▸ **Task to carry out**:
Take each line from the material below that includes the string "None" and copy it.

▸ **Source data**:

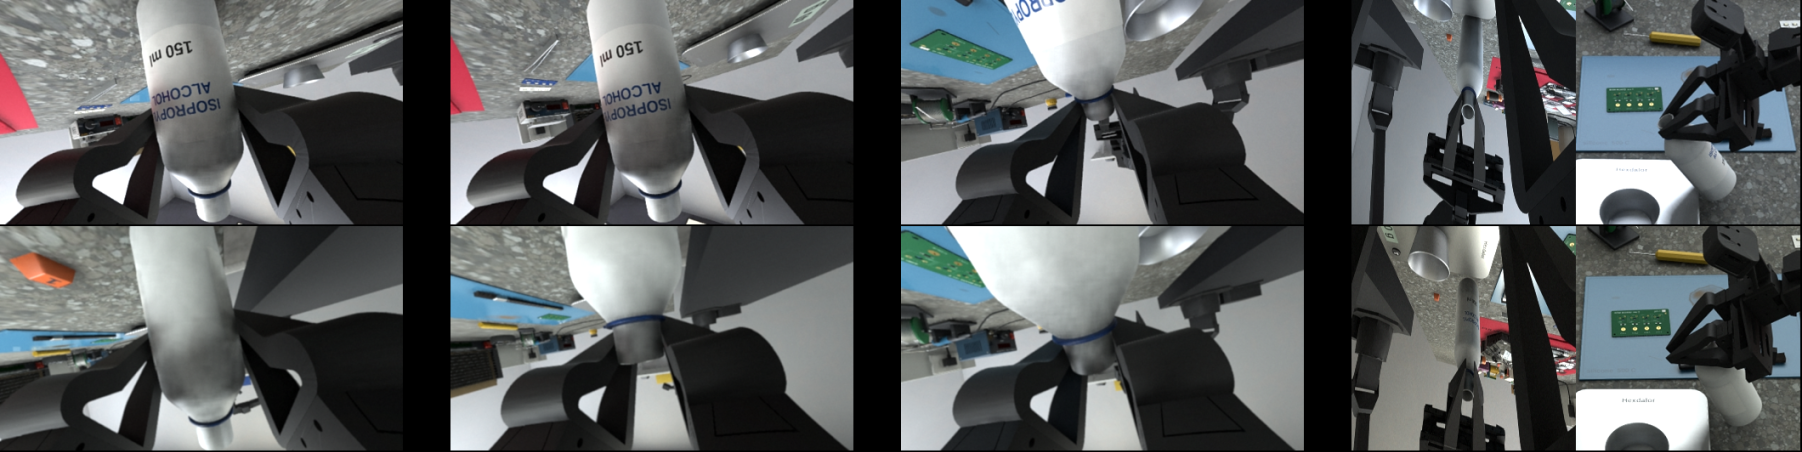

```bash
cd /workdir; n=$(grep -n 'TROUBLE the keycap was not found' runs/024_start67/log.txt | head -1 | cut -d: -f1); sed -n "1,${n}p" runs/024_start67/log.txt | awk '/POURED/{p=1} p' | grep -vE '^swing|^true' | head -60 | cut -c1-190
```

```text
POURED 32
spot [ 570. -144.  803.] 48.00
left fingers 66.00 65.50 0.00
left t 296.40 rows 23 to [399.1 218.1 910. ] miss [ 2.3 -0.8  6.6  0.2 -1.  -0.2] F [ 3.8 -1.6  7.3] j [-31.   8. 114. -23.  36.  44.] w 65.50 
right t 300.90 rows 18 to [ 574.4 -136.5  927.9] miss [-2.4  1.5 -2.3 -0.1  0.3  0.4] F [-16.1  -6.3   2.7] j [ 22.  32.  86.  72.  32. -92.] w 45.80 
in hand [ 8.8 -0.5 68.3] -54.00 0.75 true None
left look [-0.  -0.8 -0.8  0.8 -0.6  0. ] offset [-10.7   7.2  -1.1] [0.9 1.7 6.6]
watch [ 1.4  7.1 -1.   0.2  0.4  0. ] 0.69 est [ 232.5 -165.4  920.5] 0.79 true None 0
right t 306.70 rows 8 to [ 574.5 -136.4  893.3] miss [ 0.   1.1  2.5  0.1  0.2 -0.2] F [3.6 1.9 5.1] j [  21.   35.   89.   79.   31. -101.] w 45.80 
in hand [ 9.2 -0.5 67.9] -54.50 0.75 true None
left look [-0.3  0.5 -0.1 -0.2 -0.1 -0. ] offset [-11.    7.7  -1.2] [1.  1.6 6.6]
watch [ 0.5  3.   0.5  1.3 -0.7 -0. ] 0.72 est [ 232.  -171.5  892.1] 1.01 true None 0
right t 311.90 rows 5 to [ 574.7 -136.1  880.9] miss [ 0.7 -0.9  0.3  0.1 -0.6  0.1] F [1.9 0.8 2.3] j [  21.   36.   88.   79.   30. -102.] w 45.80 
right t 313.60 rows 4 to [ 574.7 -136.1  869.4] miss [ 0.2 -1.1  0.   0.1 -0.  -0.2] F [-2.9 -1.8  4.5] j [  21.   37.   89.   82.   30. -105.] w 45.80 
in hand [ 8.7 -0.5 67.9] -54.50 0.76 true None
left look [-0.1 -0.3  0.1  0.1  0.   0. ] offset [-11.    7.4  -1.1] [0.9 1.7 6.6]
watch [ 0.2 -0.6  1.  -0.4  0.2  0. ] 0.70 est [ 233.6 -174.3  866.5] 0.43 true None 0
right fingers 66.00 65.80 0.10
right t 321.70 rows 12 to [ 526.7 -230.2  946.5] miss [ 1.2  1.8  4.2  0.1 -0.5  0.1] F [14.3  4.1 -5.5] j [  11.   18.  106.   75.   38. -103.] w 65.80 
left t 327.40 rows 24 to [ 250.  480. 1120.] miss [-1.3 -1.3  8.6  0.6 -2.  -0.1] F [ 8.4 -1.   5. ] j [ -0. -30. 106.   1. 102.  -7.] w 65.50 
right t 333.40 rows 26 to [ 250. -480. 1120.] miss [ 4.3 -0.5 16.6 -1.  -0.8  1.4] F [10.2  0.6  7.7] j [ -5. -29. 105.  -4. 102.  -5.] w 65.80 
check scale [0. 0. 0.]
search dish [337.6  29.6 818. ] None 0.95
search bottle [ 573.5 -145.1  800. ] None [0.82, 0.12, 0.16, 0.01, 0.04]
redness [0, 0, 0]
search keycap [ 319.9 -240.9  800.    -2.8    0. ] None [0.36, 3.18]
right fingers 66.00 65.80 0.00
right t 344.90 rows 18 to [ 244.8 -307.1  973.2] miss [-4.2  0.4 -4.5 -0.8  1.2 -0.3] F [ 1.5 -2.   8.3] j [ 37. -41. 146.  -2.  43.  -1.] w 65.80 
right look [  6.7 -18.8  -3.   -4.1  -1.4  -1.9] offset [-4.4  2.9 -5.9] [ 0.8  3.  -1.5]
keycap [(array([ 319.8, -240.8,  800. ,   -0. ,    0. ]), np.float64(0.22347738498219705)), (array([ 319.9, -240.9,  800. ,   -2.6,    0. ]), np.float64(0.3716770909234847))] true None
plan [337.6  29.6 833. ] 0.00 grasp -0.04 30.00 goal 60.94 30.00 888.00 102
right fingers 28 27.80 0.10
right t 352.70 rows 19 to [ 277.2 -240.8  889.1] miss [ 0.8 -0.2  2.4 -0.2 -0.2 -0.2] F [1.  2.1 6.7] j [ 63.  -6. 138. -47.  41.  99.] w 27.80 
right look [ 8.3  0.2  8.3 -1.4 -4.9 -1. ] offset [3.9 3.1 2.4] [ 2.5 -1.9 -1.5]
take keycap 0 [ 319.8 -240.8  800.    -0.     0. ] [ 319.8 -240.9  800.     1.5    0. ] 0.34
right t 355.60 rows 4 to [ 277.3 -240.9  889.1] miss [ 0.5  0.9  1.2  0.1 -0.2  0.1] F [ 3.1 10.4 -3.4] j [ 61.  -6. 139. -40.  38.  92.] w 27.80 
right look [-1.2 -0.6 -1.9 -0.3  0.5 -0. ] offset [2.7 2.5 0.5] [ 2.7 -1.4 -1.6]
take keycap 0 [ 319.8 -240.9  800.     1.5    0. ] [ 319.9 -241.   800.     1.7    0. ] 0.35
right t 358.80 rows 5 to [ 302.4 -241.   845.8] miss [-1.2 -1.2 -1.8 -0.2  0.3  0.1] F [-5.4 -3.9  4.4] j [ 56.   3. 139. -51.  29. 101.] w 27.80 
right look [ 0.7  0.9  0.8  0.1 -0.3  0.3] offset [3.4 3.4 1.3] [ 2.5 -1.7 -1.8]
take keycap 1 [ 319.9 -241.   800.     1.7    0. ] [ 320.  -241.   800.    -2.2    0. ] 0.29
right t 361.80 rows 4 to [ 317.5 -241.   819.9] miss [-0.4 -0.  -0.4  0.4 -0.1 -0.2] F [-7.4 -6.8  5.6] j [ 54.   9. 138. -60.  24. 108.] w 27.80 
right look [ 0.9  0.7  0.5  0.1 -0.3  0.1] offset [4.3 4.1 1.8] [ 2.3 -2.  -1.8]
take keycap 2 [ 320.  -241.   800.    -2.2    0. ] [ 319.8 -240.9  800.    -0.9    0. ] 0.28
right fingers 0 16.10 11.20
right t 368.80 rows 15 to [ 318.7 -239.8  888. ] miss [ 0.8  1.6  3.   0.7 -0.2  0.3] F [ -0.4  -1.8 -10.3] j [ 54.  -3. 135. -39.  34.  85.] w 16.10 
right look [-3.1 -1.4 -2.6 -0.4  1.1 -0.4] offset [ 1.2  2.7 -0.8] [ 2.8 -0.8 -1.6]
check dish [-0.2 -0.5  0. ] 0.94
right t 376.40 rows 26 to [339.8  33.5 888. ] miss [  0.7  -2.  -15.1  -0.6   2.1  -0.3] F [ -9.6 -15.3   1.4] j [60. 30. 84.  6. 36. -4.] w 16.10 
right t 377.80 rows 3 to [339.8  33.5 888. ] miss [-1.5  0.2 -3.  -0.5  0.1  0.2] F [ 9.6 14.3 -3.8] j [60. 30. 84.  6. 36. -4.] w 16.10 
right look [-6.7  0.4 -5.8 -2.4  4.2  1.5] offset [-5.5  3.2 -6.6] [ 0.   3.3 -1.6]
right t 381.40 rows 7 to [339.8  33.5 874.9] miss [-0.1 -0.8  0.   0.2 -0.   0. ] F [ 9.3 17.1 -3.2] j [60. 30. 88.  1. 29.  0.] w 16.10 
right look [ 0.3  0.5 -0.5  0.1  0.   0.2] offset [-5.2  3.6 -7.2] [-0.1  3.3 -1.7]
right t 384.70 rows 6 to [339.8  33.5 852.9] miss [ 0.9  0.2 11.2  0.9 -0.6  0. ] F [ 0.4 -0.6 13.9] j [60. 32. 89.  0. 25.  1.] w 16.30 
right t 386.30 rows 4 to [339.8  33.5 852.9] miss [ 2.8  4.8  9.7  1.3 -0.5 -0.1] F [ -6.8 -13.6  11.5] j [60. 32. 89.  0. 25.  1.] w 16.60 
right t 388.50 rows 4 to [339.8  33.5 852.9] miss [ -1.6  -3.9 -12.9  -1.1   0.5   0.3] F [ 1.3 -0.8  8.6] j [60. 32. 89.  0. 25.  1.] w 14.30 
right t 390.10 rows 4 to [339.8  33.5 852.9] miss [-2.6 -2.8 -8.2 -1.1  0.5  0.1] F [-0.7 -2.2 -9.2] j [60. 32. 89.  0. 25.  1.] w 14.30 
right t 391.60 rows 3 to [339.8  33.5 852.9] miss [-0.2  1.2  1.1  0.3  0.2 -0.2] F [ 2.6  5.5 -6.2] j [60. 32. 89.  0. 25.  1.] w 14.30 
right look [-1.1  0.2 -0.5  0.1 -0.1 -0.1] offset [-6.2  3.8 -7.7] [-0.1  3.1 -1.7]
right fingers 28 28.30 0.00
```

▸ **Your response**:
in hand [ 8.8 -0.5 68.3] -54.00 0.75 true None
watch [ 1.4  7.1 -1.   0.2  0.4  0. ] 0.69 est [ 232.5 -165.4  920.5] 0.79 true None 0
in hand [ 9.2 -0.5 67.9] -54.50 0.75 true None
watch [ 0.5  3.   0.5  1.3 -0.7 -0. ] 0.72 est [ 232.  -171.5  892.1] 1.01 true None 0
in hand [ 8.7 -0.5 67.9] -54.50 0.76 true None
watch [ 0.2 -0.6  1.  -0.4  0.2  0. ] 0.70 est [ 233.6 -174.3  866.5] 0.43 true None 0
search dish [337.6  29.6 818. ] None 0.95
search bottle [ 573.5 -145.1  800. ] None [0.82, 0.12, 0.16, 0.01, 0.04]
search keycap [ 319.9 -240.9  800.    -2.8    0. ] None [0.36, 3.18]
keycap [(array([ 319.8, -240.8,  800. ,   -0. ,    0. ]), np.float64(0.22347738498219705)), (array([ 319.9, -240.9,  800. ,   -2.6,    0. ]), np.float64(0.3716770909234847))] true None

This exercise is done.